Довольно быстро выяснилось, что конкретное содержание, которым Маяковский наполнил свои абстрактные пророчества, отнюдь не прямо соответствует объявленной евангельской цели. Для апостола — общество людей едино, все равны перед словом Божьим, но для агитатора общество — машина, в которой надо умело регулировать программы, отличать важные от неважных. Иными словами, его не-поэтическая деятельность попала в ту же зависимость от расслоения общества, что и поэтическая. Нет толпы, обуянной религиозным экстазом, — но есть управляющие, которые данный экстаз дозируют. Он отказался от стихов, поскольку стихи не могли служить сразу всем людям, а агитки — могли. Но выяснилось, что агитки, как и стихи, принадлежат отнюдь не всем, но лишь тем, кто данным обществом управляет, кто данными призывами манипулирует. Он отказался от общества поэтов, но попал в окружение чекистов. Его собеседниками стали не снобы и кривляки (от тех он отвернулся давно), но чудовища и живодеры. Один адрес, по которому проживал поэт, чего стоит! Для человека, последовательно «делающего» свою жизнь, это поистине феноменальная оплошность — соединить свое имя с Лубянкой. Не требовалось слишком усердного анализа событий, чтобы понять: он вооружил своими афоризмами — палачей, наделил речью — подонков. Не требовалось проницательности гения, чтобы увидеть, как проект мировой любви реализуется в строительстве лагеря. И делалось это при его участии. Мысль о том, что его руками создается идеологическая машина, была невыносима. Некогда он переживал, что стихами его могут пользоваться люди, которые любят «баб да блюда» — они будут пользоваться его стихами на том основании, что поэзия принадлежит красоте, а красота обслуживает богатых. Случилось так, что его некрасивыми стихами тоже стали пользоваться, причем совсем не отверженные, но власть имущие.
Но и это еще не все. Хуже всего то, что Маяковский был вынужден врать — и случилось так естественным ходом событий. Для того, кто назвался апостолом, чьим рабочим инструментом является не поэтическая эстетика, но социальная правда, для такого человека стать лжецом — нестерпимо. Все творчество — это (по заявленной программе) обнаженная правда, это крик истины. А вышло так, что пришлось врать. Он, не спускавший бюрократам, мещанам и буржуям ни малейшей провинности, реагировавший на любую неточность интонации, каждую новость в газете провожавший язвительной частушкой, — он умудрился ни строчкой, ни полусловом не отреагировать на расстрел Гумилева. Вот, убили храброго человека, большого поэта — расстреляли в подвале. Где же ты, трибун, умеющий переживать за «миноносцы и миноносочки»[140]

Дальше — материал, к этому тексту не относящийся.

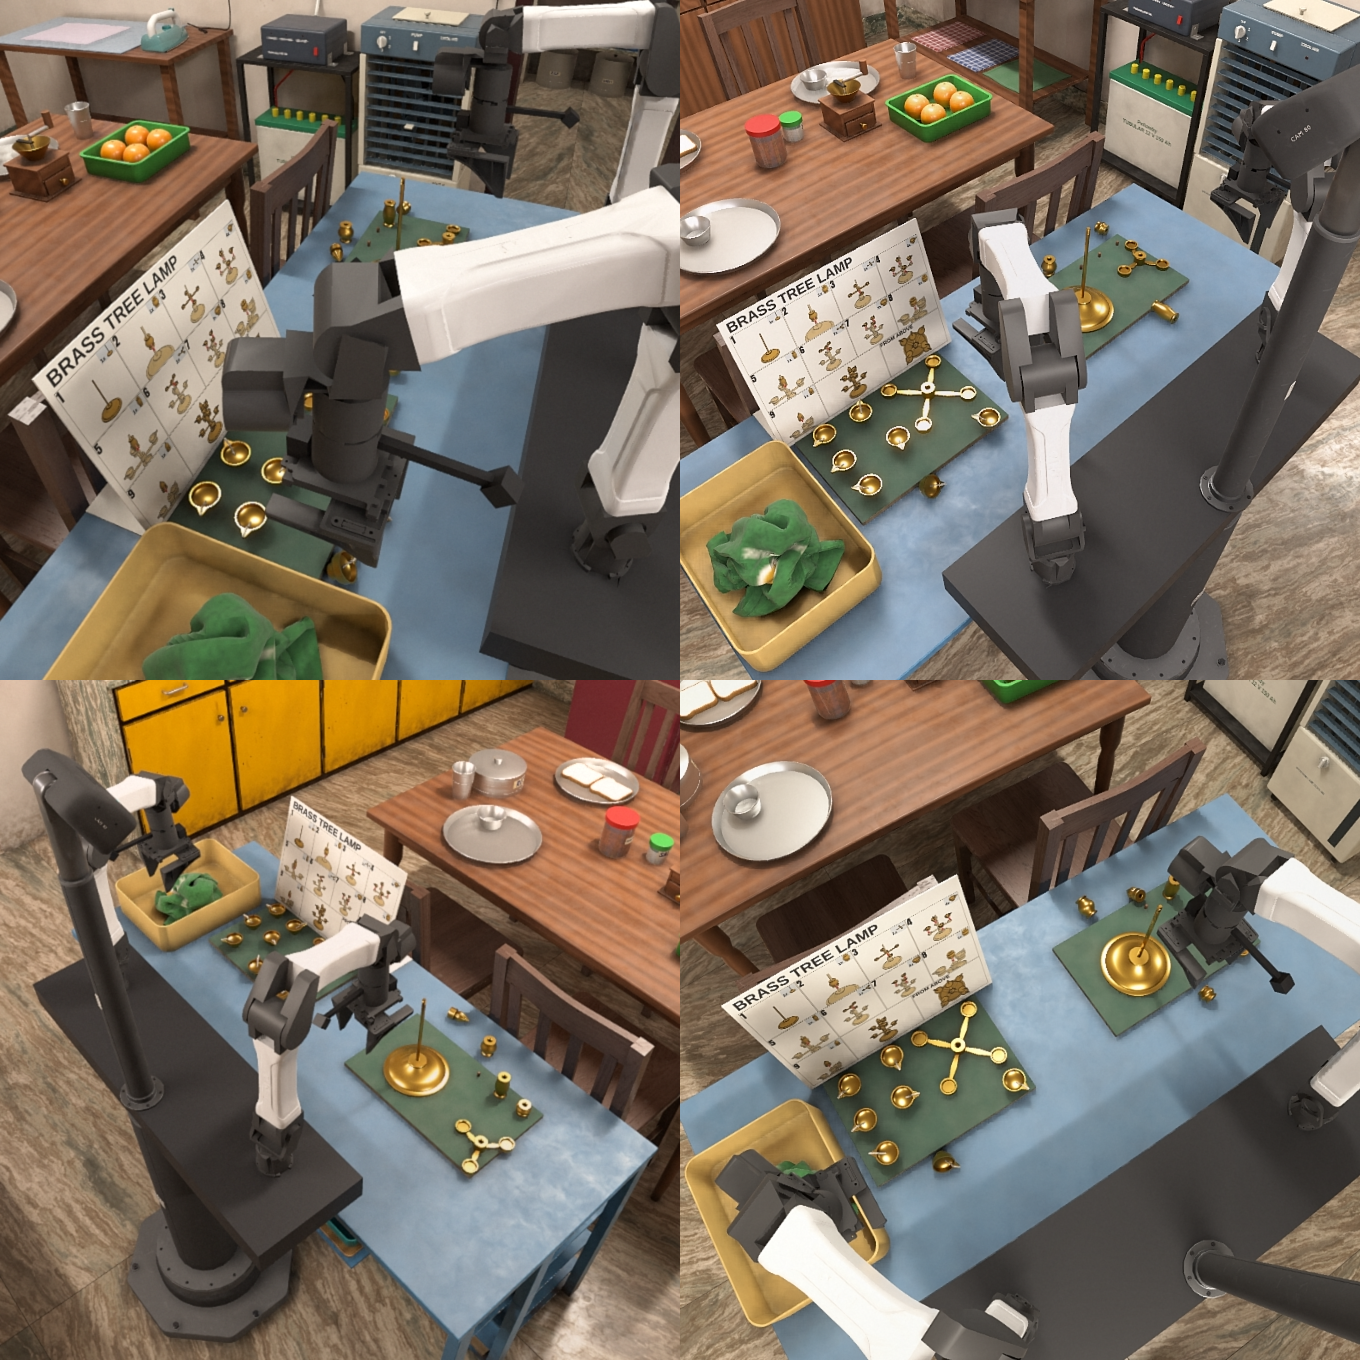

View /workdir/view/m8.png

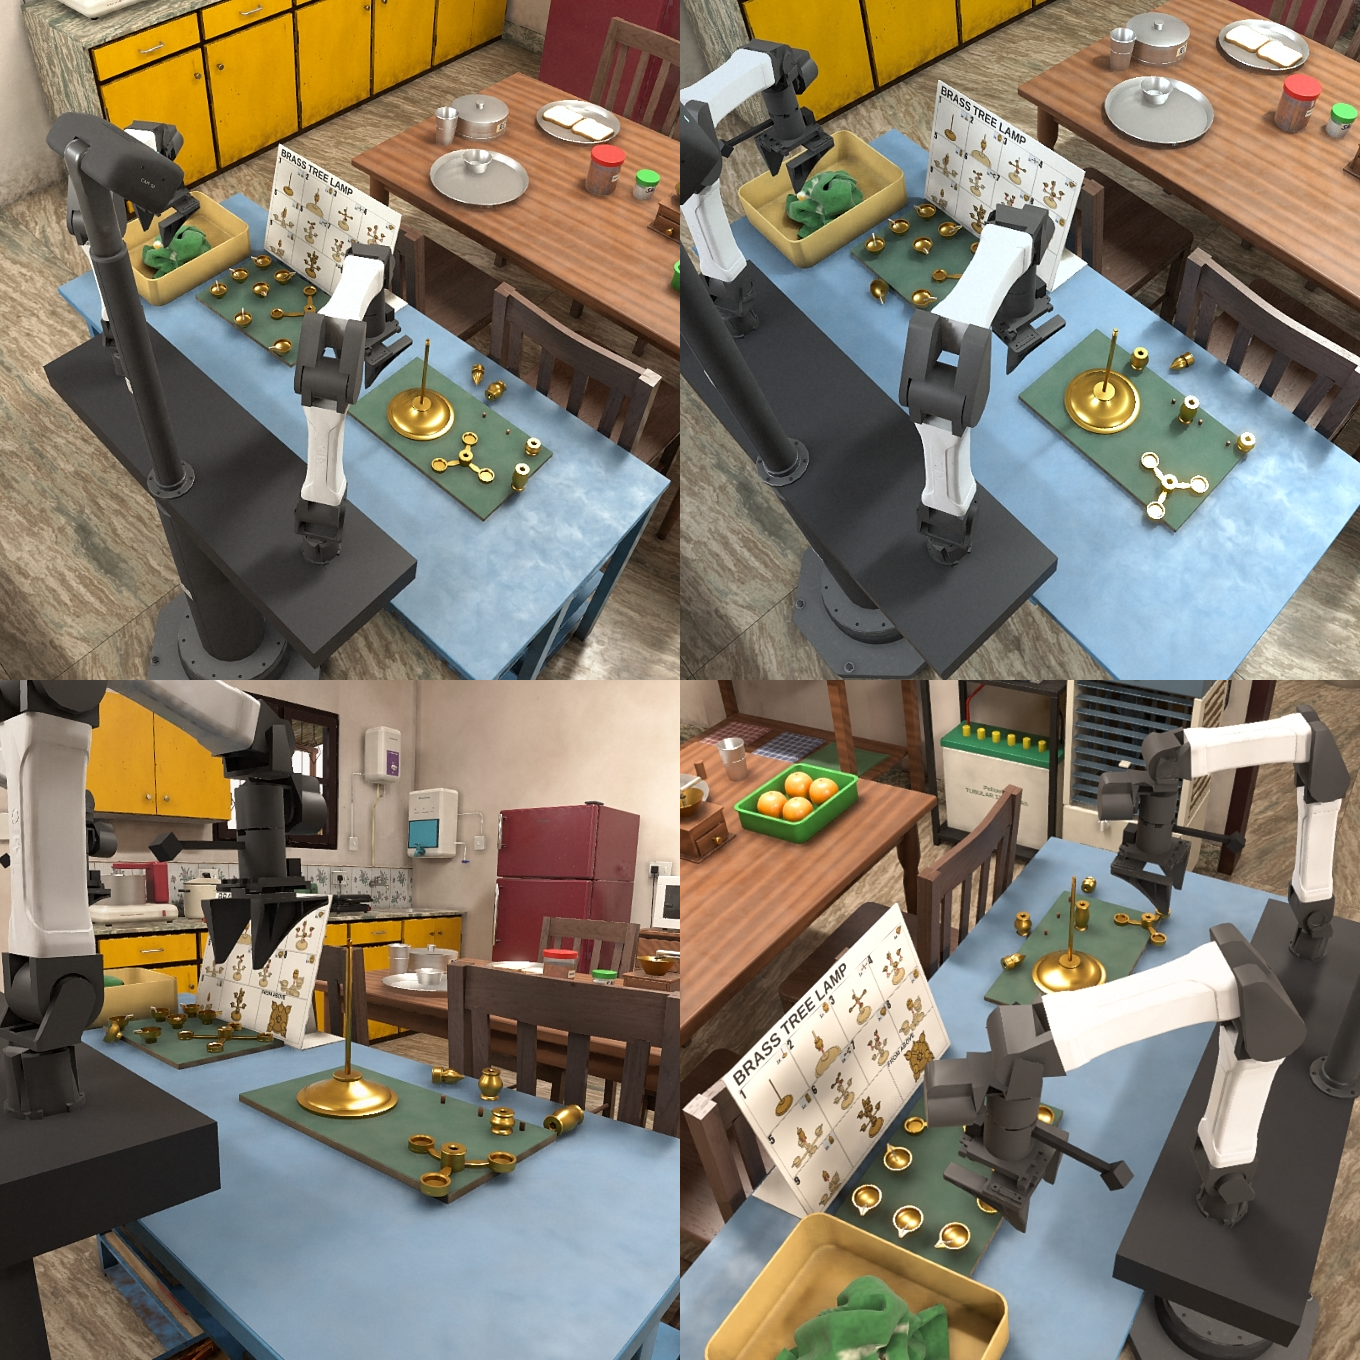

, за товарища Нетте, который «тянет след героя, светел и кровав»? Разве не этот же самый Маяковский некогда писал: «Слышите! / Каждый, / ненужный даже, / должен жить; / нельзя, / нельзя ж его / в могилы траншей и блиндажей / вкопать заживо — / убийцы!»[141] Отчего же этих, конкретных убийц он не заклеймил? Что Шаляпин уехал в эмиграцию — заметил, что Горький отсиживается на Капри — разглядел и в стихах немедленно отразил. А что Гумилева расстреляли — не заметил, не отразил. Вот, началась кампания против Троцкого, Лев Давыдович отныне в изгнании, он стал врагом революции, а еще вчера был ее символом — позвольте, так ведь этот самый Троцкий в поэме «Хорошо!» упомянут, и что ж теперь, надо проглотить новость? Или, может быть, надо обсудить событие в стихотворной форме, задать вопрос «товарищу правительству»? Ведь задает же поэт колкие вопросы фининспектору, отчего бы «товарищам из Губчека» не задать вопрос? Особенность творчества состоит в том, что умолчаний оно не переносит — умолчание немедленно делается враньем. Не сказал про расстрел Гумилева сегодня, не сказал завтра, не сказал послезавтра — и уже трудно именоваться самым честным, самым отчаянно искренним.